We last visited Nanny in February this year over the Chinese New Year. That was when we had heard of her diagnosis of cancer; even then her tone was calm, measured and peaceful. Caught up in our own busyness-es, we didn’t contact her in the following months and only heard about her when she had passed on. Unknown to us, she had spent her last weeks in a hospice. Much of my nanny’s life was spent in a gentle simplicity, but it was in her last few weeks of weakness in which she truly showed her tenacity in living gloriously.
We had heard in the eulogy that nanny’s health weakened significantly in her last days; beneath her smiles, her photos betrayed a dramatic loss of weight. Yet, in these days, she reserved her best moments of the day when she was least weak to walk around the ward and chat with other terminally ill patients. Carrying her hymn book and Bible with her, she sought to share a piece of the peace she had with others. Palliative care also meant that she and her family had much time to spend their last moments together. Plans were made, and aspects of her eventual funeral were ascertained. She chose her favorite hymns to be sung.
And when I attended the funeral, strangely, there was little sadness but an atmosphere of calm and joy hung in the air.
Another uncle whose health was similarly ravaged by cancer deteriorated rapidly in a span of only five weeks. I had interviewed him and his wife for a DVD project on their life story just last year, and this family really did have to go through very very tough times. Yet, they stuck together, refusing to allow their relationship to descend into the cycle of blaming and defensiveness as it so easily can.
Although his deterioration was rapid, he somehow knew that maybe his time was up. Instead of struggling, he called his wife to his bedside in what was to be one of his few last words. “I love you very much,” he whispered in her ear with his last burst of breath. And then he passed on with much peace.
Existentialists talk a whole lot about living a good life. We debate, discuss, and dialogue about what the good life really means. In the midst of these debates, we sometimes forget that dying well is also a part of living well. For life includes those very last moments as well.
And so for my nanny and this uncle, I learned much about their lives only when they had ended. Yet, it was in those last moments in which their living was most glorious. Their courage to live, to express, and most of all, to love, moves me. It reminds me that my life, too, will someday come to an end. And for a young man such as myself preparing to get married next year, it further confirms in my heart that my fiancée is the lady I want to spend the rest of my life with. It reminds me that one day, I too, will leave behind loved ones in the same way. It prompts me to ponder the parting gifts I want to leave behind. Like Irvin Yalom shares, the physicality of death destroys us, but the idea of death, truly does save us.

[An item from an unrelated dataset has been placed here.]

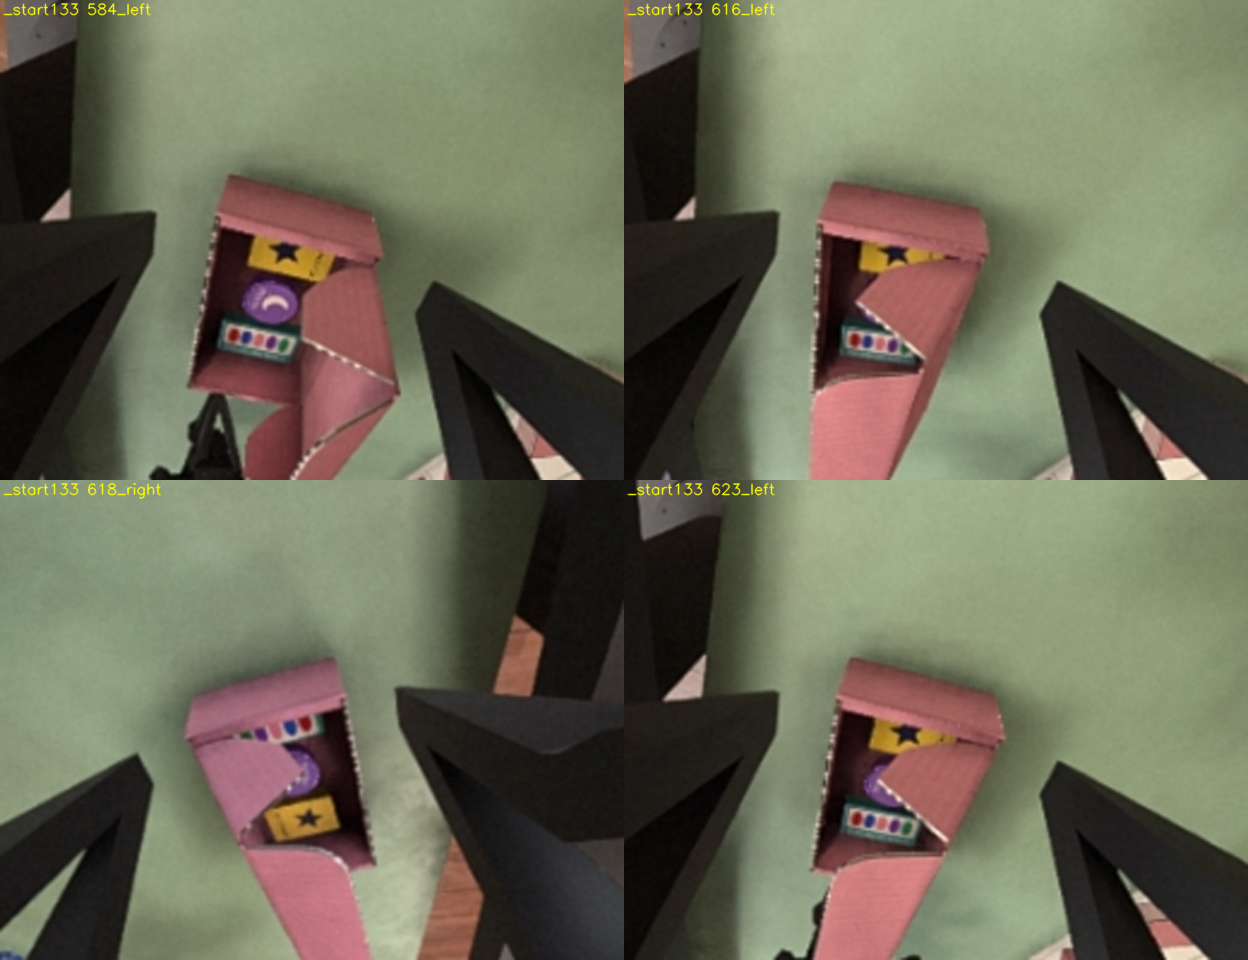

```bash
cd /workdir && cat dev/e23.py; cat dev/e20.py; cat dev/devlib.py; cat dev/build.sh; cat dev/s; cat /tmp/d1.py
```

My nanny and this uncle have run the race well; they have finished it. In facing their final mortality with courage and choosing to love with resolve, I doubt if they could have left better parting gifts for us, the living.
“The final reward of death is that we die no more.”
— Nietzsche
— Zheng Liren
Today’s guest contributor, Zheng Liren, is a social worker and guidance counselor in Singapore, who stumbled upon Existential Psychology after picking up an Irvin Yalom and a Viktor Frankl book in a local library and hasn’t been able to put down existential writings since then.